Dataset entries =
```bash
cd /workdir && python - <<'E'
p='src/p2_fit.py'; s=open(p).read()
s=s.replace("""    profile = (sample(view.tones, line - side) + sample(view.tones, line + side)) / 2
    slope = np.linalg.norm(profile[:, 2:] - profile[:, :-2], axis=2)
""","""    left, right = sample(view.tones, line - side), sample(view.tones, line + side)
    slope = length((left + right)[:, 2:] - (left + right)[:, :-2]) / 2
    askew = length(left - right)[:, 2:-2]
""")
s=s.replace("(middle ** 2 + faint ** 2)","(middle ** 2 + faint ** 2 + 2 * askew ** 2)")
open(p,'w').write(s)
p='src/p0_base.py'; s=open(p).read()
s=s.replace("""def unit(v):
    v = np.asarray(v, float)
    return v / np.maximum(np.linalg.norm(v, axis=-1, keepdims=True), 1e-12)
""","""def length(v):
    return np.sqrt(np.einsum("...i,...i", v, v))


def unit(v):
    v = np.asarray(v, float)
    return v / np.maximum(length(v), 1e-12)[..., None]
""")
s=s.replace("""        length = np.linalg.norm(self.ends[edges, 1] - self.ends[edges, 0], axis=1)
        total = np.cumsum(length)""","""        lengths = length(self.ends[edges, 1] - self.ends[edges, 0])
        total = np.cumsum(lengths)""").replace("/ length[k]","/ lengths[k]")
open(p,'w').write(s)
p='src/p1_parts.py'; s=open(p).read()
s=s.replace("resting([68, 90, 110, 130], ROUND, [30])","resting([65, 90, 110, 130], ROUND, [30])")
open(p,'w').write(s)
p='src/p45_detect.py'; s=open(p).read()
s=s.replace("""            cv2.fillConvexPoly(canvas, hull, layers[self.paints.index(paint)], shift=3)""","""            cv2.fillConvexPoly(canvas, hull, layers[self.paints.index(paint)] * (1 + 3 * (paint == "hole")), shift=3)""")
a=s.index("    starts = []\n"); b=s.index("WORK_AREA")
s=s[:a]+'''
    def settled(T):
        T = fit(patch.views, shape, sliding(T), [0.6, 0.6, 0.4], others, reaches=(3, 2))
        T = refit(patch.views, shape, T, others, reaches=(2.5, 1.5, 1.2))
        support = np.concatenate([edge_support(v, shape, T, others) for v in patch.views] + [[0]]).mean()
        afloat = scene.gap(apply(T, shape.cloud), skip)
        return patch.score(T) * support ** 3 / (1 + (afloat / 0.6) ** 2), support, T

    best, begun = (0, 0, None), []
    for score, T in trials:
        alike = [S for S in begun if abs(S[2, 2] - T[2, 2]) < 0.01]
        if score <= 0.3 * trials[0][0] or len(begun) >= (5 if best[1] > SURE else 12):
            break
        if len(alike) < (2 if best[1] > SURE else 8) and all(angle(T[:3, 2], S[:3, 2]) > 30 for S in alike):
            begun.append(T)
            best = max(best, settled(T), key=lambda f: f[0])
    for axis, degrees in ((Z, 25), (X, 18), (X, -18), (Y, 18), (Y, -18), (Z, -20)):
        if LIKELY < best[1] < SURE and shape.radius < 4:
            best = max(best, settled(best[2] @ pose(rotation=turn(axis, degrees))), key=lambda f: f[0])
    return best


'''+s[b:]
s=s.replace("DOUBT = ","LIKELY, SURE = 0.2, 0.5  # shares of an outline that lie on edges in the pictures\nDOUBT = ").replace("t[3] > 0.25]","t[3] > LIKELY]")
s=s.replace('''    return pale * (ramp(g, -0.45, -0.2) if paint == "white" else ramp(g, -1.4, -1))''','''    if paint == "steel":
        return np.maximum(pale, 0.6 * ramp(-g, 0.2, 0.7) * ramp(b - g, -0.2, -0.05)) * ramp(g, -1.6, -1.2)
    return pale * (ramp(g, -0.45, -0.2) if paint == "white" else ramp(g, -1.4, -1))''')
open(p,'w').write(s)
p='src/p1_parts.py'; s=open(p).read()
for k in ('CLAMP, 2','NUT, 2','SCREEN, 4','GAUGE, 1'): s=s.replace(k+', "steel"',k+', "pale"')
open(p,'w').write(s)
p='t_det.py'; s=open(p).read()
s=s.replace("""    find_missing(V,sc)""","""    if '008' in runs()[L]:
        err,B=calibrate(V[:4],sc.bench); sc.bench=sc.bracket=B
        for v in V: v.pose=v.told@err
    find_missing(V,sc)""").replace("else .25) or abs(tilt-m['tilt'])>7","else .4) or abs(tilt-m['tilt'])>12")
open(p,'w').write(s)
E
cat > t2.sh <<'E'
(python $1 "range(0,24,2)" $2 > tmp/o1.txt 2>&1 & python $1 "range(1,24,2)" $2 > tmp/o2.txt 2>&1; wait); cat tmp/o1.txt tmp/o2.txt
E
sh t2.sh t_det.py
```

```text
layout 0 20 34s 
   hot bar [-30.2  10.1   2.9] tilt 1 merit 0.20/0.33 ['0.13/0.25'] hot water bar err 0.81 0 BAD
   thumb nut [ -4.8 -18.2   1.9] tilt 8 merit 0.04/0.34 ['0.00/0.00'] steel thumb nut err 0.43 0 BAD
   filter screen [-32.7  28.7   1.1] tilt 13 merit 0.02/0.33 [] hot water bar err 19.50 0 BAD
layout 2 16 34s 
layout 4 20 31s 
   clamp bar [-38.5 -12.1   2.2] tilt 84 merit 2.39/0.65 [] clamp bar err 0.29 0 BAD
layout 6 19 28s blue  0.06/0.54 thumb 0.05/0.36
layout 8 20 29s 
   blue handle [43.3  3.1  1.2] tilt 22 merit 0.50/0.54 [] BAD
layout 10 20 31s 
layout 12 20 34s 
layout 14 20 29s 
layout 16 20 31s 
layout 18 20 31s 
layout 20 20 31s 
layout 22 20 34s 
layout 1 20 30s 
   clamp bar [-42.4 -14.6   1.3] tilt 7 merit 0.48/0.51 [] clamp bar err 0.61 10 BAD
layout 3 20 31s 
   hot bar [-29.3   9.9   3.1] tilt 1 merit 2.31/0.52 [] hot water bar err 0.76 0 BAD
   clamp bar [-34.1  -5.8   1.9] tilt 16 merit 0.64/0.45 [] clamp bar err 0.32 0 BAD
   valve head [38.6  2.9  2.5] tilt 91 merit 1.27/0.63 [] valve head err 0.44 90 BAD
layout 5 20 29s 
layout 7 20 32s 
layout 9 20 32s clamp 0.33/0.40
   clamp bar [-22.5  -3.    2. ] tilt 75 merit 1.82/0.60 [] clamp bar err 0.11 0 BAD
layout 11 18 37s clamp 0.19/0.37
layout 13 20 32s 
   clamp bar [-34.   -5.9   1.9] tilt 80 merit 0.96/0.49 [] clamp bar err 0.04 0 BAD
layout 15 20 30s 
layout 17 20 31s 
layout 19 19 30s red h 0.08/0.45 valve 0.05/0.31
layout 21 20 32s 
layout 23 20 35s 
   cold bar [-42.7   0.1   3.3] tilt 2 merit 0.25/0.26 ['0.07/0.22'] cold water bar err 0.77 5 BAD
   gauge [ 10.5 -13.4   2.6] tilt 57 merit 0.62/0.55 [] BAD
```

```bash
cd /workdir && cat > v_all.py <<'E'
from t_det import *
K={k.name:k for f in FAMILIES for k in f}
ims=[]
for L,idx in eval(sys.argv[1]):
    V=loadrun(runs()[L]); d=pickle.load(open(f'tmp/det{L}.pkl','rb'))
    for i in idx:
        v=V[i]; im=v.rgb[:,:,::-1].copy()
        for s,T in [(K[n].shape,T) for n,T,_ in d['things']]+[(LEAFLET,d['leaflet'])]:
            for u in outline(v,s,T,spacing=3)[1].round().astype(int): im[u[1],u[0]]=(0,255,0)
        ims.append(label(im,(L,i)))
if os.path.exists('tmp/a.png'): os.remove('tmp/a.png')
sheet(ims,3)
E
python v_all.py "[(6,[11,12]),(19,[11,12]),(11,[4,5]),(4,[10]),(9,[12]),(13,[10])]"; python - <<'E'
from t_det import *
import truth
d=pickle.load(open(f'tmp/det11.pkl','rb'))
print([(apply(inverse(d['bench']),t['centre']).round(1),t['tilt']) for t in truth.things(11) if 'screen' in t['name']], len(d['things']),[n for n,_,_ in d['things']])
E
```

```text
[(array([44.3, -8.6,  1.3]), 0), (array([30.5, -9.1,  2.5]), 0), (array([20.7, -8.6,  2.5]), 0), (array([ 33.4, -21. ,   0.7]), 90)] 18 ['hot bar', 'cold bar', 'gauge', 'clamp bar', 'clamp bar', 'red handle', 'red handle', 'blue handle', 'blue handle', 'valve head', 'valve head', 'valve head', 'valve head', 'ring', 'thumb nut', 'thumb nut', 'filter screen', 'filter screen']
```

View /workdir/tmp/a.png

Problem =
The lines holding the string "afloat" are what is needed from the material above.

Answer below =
        afloat = scene.gap(apply(T, shape.cloud), skip)
        return patch.score(T) * support ** 3 / (1 + (afloat / 0.6) ** 2), support, T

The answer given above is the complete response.